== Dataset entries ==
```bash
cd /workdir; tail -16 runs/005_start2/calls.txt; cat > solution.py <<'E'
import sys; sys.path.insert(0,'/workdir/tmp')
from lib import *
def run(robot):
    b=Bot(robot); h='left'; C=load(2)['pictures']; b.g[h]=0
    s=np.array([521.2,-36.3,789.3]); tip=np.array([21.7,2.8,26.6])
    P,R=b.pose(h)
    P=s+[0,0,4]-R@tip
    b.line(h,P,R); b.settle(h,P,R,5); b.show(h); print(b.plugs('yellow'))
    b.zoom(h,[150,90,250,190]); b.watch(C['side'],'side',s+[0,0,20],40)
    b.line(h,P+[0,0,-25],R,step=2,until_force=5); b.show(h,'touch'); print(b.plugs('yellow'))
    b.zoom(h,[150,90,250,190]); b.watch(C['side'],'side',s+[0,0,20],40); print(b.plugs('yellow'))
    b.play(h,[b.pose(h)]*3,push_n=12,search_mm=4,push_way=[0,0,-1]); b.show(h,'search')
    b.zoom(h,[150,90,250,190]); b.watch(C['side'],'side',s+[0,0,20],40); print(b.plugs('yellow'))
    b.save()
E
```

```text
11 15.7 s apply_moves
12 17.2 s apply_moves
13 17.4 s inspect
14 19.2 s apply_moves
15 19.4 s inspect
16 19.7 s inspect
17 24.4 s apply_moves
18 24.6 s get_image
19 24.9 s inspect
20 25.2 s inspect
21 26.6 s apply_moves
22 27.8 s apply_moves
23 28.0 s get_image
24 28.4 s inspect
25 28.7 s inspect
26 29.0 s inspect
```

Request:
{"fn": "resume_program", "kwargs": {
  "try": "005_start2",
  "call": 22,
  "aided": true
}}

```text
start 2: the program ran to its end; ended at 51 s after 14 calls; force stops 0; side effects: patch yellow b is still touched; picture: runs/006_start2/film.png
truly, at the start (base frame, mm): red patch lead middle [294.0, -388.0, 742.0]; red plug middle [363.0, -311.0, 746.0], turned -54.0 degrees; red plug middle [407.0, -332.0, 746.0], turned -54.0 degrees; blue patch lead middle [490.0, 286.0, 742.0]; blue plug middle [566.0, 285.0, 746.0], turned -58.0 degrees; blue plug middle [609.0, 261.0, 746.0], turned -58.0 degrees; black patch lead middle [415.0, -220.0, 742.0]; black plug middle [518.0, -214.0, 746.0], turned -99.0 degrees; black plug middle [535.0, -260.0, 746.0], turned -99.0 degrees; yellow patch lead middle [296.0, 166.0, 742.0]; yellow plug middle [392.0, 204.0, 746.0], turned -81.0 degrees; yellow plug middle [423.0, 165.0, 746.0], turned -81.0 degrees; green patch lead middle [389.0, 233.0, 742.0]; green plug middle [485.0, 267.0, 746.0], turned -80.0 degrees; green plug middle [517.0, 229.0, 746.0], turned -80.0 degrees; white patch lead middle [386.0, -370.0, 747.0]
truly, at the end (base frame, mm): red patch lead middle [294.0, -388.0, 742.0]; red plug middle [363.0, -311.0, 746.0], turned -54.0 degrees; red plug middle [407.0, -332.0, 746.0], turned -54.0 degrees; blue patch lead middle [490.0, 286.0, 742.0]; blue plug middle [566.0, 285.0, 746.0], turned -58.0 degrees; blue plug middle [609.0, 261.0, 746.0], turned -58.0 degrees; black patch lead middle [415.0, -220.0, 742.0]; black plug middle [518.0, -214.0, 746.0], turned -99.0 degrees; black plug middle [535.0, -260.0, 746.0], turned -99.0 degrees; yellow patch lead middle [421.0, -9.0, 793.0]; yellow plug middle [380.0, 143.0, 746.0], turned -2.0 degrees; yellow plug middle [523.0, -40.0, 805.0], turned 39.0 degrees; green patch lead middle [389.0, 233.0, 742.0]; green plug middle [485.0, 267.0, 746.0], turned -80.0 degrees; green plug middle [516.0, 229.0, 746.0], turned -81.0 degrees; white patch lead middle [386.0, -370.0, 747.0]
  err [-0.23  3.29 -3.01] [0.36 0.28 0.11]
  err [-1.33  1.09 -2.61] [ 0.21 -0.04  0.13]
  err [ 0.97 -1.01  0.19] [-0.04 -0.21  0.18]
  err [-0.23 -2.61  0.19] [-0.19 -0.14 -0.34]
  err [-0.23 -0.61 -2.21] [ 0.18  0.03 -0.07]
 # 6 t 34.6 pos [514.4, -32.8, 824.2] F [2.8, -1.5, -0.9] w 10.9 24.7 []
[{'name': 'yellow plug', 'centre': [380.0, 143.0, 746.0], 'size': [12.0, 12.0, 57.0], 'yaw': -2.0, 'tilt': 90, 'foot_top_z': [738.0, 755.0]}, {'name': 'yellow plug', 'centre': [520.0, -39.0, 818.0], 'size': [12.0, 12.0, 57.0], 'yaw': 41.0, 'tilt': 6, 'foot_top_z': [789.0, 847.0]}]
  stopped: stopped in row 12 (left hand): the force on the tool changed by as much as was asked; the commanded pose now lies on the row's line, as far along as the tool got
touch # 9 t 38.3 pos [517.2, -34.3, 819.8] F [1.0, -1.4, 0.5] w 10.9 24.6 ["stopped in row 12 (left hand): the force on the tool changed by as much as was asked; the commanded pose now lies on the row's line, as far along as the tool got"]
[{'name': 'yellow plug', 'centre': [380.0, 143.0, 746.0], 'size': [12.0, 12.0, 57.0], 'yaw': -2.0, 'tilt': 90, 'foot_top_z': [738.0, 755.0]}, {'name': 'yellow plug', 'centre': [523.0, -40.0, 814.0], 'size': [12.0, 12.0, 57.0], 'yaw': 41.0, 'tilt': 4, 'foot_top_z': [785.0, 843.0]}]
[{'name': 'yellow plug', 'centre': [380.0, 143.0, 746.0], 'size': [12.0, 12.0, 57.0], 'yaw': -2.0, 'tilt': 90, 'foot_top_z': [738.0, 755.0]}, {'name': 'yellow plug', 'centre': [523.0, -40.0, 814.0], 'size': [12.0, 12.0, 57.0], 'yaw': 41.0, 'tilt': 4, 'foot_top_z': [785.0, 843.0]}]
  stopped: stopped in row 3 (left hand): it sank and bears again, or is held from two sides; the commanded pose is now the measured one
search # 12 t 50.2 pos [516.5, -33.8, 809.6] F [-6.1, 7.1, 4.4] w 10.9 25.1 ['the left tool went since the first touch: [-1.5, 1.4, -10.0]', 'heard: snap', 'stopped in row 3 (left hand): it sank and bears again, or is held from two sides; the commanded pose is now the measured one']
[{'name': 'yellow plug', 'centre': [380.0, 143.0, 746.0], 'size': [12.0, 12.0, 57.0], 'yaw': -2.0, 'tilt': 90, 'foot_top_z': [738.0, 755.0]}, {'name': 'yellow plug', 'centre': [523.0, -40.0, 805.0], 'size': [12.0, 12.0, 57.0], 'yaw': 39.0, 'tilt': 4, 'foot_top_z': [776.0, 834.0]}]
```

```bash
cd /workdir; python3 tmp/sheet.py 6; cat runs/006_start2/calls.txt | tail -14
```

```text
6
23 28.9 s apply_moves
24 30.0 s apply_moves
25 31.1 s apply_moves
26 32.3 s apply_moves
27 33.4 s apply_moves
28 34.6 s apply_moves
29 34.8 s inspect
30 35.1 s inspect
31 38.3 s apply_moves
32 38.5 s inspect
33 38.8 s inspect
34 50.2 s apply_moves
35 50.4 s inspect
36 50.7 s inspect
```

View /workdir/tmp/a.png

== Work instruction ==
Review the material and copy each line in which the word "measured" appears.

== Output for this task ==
  stopped: stopped in row 3 (left hand): it sank and bears again, or is held from two sides; the commanded pose is now the measured one
search # 12 t 50.2 pos [516.5, -33.8, 809.6] F [-6.1, 7.1, 4.4] w 10.9 25.1 ['the left tool went since the first touch: [-1.5, 1.4, -10.0]', 'heard: snap', 'stopped in row 3 (left hand): it sank and bears again, or is held from two sides; the commanded pose is now the measured one']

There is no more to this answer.